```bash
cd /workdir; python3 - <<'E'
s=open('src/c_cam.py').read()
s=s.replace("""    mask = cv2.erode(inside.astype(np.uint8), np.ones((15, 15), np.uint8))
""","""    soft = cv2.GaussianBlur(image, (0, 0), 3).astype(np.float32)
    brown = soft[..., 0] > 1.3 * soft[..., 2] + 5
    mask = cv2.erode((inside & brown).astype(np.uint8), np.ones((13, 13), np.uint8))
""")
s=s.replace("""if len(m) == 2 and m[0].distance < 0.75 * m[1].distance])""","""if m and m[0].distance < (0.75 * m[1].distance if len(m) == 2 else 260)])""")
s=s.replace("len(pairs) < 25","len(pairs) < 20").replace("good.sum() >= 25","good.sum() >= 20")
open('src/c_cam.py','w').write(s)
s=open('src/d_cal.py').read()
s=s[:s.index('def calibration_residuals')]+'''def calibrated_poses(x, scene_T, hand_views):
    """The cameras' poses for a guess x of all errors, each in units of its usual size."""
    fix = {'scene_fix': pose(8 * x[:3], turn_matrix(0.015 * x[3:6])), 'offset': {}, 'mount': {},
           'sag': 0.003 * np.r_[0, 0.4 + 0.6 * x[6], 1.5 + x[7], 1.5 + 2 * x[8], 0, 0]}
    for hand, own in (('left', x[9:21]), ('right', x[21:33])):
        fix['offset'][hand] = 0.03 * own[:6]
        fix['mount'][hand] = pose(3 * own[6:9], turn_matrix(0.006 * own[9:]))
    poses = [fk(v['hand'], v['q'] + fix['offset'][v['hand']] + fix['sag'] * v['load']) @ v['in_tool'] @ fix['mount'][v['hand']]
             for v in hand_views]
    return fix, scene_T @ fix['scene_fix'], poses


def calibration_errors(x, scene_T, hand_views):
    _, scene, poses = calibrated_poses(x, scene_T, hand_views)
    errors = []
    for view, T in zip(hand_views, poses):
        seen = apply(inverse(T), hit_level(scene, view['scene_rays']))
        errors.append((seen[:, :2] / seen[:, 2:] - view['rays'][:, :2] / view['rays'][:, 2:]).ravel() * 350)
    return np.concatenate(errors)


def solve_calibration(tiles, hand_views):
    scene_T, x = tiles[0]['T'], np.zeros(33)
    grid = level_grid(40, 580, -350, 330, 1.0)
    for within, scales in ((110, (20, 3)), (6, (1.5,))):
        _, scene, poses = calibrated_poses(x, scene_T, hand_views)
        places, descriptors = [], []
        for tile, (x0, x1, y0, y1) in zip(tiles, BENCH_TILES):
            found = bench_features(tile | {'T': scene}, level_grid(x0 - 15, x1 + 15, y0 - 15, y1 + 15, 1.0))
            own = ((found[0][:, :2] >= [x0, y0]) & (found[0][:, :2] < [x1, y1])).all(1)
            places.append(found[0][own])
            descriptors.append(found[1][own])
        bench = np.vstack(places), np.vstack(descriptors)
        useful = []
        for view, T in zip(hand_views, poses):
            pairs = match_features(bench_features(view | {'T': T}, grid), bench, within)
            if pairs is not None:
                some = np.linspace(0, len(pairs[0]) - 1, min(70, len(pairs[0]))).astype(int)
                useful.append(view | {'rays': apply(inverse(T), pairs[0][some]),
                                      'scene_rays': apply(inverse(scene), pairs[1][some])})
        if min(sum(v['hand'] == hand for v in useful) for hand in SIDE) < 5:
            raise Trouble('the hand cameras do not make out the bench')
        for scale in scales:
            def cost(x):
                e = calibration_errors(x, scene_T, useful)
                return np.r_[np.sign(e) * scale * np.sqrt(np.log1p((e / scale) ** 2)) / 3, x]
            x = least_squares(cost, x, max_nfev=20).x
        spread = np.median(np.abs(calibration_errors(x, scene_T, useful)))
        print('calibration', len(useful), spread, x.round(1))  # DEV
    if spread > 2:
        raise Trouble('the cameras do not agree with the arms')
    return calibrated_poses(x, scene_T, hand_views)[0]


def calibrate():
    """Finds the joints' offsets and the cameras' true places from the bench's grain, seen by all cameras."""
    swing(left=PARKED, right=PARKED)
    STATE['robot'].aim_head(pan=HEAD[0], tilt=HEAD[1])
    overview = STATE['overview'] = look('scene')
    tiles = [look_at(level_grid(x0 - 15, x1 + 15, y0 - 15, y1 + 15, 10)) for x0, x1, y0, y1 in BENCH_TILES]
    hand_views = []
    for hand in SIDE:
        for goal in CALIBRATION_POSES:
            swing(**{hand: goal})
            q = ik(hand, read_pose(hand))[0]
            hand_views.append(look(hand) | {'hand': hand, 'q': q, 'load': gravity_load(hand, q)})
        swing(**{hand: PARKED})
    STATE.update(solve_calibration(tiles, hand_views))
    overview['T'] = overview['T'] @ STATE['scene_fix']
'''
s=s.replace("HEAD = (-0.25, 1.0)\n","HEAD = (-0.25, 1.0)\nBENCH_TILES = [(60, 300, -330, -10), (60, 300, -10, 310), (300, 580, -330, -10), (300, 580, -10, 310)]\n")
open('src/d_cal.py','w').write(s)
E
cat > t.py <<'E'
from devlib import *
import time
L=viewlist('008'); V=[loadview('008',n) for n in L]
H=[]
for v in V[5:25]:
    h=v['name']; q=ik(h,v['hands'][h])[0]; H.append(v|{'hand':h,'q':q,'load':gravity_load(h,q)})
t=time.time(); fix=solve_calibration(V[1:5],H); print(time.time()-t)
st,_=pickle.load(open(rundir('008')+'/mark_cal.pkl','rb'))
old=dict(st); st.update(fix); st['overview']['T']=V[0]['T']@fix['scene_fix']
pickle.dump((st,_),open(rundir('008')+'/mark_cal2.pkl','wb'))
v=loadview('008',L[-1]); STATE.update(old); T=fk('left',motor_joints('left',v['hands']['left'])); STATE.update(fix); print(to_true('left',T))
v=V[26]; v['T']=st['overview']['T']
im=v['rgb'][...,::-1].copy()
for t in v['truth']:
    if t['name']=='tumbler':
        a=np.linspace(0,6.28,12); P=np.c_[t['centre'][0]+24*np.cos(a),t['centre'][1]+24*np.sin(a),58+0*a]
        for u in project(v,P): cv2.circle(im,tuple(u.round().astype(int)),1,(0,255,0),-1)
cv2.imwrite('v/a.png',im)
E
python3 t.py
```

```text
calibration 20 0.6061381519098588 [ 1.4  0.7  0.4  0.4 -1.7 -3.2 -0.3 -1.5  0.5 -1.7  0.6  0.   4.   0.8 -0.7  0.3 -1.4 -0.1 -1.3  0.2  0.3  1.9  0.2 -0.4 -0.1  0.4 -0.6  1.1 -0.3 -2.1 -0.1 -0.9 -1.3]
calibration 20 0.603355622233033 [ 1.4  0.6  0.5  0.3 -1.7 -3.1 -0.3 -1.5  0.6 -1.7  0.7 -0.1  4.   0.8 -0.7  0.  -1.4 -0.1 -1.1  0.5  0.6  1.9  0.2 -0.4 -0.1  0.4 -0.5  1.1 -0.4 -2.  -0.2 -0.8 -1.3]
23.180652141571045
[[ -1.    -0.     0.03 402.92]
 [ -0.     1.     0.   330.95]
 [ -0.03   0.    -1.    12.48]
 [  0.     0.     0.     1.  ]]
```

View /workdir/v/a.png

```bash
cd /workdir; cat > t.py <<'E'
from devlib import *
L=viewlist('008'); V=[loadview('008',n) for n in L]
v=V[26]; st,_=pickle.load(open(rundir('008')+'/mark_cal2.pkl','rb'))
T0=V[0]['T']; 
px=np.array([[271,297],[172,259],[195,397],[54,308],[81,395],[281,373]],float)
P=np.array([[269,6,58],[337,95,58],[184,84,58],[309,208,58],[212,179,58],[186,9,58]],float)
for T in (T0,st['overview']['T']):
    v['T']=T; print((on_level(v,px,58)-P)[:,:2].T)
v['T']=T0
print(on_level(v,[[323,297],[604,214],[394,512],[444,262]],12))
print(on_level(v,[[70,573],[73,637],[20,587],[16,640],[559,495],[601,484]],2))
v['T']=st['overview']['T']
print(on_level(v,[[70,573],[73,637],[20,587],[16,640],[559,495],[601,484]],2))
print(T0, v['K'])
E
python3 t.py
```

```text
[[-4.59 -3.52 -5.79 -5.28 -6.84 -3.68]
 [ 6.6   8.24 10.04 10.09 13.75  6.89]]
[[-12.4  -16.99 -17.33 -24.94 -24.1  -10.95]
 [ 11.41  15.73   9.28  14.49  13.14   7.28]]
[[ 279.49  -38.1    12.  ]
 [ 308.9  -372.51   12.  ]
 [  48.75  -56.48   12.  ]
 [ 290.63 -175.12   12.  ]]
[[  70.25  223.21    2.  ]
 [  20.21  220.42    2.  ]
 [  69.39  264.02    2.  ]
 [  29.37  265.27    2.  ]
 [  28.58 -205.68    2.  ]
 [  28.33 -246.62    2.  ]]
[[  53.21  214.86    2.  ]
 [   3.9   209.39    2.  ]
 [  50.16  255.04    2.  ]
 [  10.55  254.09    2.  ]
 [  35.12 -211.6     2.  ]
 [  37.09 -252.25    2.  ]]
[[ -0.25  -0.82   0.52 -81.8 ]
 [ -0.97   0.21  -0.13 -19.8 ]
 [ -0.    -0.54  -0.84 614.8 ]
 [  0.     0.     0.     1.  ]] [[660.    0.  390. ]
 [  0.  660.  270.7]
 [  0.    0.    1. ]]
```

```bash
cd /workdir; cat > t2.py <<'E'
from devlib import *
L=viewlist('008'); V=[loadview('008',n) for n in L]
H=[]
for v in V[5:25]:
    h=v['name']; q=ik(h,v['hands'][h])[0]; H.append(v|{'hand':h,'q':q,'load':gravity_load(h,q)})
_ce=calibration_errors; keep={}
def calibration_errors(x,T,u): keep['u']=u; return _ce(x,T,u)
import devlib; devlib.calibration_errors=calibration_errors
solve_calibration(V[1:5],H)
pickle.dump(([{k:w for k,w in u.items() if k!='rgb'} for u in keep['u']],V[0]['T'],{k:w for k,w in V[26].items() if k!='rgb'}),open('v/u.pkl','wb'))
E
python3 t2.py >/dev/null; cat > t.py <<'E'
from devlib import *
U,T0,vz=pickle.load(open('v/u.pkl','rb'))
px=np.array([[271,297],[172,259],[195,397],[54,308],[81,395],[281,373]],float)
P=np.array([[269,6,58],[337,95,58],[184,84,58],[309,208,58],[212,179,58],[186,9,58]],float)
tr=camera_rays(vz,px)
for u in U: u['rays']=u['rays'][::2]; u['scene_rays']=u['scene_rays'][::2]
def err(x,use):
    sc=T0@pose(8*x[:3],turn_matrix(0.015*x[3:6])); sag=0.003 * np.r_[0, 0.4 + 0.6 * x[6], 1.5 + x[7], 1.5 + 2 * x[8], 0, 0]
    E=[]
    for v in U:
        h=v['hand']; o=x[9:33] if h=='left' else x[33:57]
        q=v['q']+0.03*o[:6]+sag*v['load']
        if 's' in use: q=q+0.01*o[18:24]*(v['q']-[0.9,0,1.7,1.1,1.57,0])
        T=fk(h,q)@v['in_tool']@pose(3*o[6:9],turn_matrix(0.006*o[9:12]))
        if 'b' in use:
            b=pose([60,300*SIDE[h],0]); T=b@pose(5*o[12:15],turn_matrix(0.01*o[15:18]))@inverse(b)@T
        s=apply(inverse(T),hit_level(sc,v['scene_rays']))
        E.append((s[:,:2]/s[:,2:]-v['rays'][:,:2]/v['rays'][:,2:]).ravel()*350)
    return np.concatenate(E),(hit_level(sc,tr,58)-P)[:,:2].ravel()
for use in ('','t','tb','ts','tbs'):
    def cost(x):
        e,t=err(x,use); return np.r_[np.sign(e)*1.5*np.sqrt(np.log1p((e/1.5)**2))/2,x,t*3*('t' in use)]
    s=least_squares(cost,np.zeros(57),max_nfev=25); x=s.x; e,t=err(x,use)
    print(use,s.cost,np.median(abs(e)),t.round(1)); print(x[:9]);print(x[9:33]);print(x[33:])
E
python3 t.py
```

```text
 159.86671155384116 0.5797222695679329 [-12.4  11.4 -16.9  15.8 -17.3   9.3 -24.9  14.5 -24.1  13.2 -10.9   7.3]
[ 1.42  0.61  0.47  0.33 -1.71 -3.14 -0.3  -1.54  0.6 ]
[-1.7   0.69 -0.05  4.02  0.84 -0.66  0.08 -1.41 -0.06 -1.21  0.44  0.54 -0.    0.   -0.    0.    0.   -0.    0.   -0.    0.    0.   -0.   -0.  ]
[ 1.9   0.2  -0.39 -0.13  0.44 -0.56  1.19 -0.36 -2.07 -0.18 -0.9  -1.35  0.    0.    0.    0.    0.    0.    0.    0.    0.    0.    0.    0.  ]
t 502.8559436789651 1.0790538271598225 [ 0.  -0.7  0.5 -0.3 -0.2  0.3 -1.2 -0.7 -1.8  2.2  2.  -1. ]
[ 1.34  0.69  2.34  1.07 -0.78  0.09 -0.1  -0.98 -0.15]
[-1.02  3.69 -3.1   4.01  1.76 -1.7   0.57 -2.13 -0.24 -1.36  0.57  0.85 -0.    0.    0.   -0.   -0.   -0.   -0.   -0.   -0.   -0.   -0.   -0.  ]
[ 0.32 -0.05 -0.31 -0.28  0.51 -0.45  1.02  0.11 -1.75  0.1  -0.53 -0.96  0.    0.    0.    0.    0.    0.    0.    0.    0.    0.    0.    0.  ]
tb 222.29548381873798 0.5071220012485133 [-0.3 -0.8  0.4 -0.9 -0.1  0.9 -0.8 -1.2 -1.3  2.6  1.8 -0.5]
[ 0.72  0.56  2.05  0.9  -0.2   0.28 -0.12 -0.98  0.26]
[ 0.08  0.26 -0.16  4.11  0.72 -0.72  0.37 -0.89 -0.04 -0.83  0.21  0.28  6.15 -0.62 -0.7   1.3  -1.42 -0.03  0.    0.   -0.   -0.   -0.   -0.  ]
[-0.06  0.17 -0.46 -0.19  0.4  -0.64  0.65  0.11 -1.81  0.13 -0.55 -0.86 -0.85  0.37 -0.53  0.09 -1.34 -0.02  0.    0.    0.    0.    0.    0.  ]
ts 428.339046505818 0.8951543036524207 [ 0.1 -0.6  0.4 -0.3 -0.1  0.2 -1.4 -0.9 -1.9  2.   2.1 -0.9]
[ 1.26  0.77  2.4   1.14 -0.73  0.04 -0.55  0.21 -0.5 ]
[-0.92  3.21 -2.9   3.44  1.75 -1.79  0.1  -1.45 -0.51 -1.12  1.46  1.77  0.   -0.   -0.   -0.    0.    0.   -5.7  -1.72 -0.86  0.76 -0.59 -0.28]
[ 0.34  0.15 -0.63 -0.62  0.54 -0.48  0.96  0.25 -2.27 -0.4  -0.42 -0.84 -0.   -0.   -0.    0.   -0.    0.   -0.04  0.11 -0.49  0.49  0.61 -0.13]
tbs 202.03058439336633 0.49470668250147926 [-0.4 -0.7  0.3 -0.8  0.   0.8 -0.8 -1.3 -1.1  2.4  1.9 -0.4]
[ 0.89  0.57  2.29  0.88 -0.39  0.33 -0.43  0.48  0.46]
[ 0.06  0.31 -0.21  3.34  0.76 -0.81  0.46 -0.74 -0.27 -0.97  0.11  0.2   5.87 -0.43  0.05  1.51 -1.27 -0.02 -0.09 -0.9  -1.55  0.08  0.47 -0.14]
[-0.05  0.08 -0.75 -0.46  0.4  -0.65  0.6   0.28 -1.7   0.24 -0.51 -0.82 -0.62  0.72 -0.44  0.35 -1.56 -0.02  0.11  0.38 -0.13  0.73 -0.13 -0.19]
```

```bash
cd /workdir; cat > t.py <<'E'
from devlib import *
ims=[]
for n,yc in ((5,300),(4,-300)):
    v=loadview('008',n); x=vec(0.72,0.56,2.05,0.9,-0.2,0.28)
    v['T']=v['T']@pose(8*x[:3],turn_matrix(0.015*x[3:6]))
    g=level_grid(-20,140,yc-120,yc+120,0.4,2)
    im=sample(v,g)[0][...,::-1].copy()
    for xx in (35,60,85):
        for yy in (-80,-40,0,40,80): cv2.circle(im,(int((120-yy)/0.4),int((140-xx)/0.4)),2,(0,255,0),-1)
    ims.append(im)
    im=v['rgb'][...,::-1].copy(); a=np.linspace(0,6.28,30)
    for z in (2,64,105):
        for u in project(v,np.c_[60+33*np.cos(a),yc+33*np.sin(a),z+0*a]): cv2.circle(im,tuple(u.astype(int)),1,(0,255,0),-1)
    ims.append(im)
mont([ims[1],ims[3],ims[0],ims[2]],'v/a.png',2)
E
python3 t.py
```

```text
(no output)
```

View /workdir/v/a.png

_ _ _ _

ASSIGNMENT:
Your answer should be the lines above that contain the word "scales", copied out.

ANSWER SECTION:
    for within, scales in ((110, (20, 3)), (6, (1.5,))):
        for scale in scales:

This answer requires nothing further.